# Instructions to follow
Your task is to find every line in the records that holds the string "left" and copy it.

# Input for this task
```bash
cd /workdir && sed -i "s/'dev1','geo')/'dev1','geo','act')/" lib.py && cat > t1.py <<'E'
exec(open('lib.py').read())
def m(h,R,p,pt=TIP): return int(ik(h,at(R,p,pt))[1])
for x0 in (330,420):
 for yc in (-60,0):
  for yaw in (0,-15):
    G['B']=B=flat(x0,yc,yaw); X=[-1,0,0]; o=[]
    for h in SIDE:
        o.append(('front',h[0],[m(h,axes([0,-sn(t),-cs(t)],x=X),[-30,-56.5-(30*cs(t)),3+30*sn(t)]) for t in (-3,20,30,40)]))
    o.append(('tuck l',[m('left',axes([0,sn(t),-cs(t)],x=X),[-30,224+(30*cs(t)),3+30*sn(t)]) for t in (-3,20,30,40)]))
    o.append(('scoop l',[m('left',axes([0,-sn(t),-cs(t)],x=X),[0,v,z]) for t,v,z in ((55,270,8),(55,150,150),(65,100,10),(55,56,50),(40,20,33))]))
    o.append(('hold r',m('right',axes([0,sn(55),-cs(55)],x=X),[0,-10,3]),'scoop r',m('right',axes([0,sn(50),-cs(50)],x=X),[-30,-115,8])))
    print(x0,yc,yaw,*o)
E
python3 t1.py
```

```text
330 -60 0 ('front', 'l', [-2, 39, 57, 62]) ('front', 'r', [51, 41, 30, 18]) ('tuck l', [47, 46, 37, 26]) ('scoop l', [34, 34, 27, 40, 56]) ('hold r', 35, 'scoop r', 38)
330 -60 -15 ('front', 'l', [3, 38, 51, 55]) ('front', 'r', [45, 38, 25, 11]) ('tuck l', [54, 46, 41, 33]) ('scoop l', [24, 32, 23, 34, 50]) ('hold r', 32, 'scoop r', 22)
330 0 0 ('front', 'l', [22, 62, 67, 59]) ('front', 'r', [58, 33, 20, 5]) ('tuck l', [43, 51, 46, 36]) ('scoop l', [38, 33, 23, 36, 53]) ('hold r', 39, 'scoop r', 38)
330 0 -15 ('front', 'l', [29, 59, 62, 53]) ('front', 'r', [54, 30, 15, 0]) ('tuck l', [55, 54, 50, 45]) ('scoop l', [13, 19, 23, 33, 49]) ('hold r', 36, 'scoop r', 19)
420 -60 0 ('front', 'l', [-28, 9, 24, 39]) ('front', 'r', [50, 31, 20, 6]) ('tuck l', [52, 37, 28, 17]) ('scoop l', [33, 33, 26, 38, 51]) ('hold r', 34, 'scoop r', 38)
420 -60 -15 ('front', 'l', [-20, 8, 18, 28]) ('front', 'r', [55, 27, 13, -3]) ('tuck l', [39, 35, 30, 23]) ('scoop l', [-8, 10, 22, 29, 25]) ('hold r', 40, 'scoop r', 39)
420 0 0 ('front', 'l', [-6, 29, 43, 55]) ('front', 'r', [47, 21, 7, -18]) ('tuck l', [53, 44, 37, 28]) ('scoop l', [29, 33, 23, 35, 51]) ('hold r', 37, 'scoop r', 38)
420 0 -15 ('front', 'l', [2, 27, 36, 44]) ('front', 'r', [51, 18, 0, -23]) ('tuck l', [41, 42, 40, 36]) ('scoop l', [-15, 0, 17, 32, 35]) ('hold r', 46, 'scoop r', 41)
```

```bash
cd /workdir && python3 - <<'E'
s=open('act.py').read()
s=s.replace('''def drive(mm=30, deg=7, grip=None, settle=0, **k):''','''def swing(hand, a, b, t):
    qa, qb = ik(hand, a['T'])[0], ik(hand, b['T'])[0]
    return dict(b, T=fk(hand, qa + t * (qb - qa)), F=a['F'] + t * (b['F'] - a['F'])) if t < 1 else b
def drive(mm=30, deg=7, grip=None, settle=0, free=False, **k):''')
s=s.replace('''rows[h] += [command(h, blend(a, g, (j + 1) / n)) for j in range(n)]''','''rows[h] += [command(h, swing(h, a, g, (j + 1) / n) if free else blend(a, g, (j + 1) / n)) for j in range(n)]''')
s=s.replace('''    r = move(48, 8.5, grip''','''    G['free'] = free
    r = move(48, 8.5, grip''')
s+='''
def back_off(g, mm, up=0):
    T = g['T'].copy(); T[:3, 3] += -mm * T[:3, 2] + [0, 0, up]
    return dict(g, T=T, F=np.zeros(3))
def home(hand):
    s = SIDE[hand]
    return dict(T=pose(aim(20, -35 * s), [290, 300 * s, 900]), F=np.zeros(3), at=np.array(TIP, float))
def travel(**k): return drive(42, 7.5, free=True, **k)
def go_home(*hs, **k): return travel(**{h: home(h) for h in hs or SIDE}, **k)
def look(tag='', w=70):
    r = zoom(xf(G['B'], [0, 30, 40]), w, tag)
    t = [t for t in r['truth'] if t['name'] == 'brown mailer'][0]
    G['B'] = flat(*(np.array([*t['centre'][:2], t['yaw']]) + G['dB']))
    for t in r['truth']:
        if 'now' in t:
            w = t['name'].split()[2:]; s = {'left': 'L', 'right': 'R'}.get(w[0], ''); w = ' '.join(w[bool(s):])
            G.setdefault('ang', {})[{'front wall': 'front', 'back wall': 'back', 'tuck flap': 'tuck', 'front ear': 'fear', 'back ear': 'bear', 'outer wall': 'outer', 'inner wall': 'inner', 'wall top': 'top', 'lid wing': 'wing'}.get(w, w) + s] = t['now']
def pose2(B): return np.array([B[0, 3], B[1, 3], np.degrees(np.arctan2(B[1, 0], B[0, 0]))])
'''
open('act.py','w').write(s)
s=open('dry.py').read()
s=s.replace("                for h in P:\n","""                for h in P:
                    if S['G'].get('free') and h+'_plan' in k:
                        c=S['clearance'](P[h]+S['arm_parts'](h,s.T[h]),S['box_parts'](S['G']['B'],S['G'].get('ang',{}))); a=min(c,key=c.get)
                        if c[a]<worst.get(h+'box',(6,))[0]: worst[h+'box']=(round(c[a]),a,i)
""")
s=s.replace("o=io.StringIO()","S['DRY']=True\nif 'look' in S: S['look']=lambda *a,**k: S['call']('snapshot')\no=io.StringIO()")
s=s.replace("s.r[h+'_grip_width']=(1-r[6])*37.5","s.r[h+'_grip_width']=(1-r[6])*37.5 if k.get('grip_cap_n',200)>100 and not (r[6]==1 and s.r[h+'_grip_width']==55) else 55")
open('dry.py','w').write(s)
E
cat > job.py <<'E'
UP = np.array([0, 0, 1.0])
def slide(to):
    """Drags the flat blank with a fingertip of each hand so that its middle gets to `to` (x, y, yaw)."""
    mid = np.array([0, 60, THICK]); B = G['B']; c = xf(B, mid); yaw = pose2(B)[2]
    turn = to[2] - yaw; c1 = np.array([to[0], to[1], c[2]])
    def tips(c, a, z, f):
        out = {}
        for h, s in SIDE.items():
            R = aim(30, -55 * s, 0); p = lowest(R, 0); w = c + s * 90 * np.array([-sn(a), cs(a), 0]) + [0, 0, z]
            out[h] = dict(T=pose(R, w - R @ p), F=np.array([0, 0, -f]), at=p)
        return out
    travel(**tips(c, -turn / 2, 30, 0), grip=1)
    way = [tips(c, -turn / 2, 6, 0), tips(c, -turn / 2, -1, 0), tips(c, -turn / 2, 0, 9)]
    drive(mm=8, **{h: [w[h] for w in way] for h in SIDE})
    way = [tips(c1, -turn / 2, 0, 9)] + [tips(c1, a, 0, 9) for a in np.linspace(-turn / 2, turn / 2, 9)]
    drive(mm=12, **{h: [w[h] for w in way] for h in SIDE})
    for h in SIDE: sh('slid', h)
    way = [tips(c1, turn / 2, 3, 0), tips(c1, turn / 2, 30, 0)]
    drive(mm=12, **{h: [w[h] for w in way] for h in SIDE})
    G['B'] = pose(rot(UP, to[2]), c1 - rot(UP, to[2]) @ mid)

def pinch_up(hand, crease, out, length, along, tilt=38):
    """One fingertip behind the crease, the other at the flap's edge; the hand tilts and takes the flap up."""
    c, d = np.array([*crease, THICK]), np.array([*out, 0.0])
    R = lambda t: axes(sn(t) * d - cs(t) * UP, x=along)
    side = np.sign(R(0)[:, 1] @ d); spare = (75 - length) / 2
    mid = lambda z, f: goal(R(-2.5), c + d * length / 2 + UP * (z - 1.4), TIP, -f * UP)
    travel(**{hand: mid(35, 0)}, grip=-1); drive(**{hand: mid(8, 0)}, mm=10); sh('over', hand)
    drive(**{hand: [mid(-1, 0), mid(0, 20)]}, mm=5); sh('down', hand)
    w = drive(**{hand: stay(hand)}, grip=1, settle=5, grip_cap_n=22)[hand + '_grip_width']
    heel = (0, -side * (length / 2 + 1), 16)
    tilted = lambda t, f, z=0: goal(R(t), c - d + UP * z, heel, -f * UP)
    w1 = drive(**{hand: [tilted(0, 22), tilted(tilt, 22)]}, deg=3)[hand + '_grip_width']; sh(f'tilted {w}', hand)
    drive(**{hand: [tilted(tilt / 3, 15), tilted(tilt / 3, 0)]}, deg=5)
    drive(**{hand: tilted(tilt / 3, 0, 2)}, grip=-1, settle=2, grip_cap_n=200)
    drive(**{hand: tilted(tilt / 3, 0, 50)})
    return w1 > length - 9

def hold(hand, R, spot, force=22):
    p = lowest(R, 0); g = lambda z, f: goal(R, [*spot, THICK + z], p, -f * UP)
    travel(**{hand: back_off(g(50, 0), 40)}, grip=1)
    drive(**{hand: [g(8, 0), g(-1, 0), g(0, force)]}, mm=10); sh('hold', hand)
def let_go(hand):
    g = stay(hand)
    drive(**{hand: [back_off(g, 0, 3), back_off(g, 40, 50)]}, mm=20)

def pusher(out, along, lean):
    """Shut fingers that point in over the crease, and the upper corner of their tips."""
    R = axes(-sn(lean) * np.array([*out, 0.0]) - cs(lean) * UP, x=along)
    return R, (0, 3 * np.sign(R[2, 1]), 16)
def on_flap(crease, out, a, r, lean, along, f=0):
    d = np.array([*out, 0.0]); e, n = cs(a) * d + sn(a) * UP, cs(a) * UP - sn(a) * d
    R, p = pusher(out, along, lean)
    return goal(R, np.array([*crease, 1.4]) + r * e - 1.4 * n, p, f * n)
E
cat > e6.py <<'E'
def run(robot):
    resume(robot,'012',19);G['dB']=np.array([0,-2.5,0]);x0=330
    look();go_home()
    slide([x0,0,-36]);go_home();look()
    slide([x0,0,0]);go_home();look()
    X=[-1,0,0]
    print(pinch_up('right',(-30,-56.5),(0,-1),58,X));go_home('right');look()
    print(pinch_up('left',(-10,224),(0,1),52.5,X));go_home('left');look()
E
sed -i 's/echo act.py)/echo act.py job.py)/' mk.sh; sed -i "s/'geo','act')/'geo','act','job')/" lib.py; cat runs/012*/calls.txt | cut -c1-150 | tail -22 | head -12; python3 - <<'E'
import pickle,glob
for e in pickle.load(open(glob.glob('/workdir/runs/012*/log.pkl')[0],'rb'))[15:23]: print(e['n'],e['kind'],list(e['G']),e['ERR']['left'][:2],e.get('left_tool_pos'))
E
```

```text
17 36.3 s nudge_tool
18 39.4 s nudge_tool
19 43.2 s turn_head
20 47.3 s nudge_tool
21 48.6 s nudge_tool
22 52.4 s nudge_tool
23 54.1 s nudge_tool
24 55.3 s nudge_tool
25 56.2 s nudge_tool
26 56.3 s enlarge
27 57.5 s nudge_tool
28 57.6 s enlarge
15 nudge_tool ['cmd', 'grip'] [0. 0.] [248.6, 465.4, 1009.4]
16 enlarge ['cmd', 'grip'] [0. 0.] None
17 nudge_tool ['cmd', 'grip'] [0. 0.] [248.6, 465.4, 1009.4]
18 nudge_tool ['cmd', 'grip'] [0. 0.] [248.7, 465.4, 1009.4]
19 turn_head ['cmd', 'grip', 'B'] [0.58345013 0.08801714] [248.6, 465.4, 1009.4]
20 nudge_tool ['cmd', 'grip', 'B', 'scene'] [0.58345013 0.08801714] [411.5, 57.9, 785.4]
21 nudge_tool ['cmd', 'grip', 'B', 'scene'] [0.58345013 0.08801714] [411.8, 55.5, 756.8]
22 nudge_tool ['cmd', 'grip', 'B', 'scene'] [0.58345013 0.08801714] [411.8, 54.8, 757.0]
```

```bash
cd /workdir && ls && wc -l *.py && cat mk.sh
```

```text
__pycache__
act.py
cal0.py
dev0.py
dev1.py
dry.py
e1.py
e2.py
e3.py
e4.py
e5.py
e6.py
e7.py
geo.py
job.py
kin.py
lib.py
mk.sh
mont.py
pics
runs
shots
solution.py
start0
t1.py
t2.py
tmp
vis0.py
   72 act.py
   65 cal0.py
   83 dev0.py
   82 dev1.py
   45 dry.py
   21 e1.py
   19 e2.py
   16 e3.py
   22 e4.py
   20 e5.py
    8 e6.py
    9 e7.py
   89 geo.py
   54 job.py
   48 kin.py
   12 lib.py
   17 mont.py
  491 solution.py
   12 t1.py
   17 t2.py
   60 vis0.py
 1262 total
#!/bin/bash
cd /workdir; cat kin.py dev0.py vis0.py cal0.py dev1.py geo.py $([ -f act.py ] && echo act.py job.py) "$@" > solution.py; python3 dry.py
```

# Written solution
    o.append(('tuck l',[m('left',axes([0,sn(t),-cs(t)],x=X),[-30,224+(30*cs(t)),3+30*sn(t)]) for t in (-3,20,30,40)]))
    o.append(('scoop l',[m('left',axes([0,-sn(t),-cs(t)],x=X),[0,v,z]) for t,v,z in ((55,270,8),(55,150,150),(65,100,10),(55,56,50),(40,20,33))]))
            w = t['name'].split()[2:]; s = {'left': 'L', 'right': 'R'}.get(w[0], ''); w = ' '.join(w[bool(s):])
    print(pinch_up('left',(-10,224),(0,1),52.5,X));go_home('left');look()
for e in pickle.load(open(glob.glob('/workdir/runs/012*/log.pkl')[0],'rb'))[15:23]: print(e['n'],e['kind'],list(e['G']),e['ERR']['left'][:2],e.get('left_tool_pos'))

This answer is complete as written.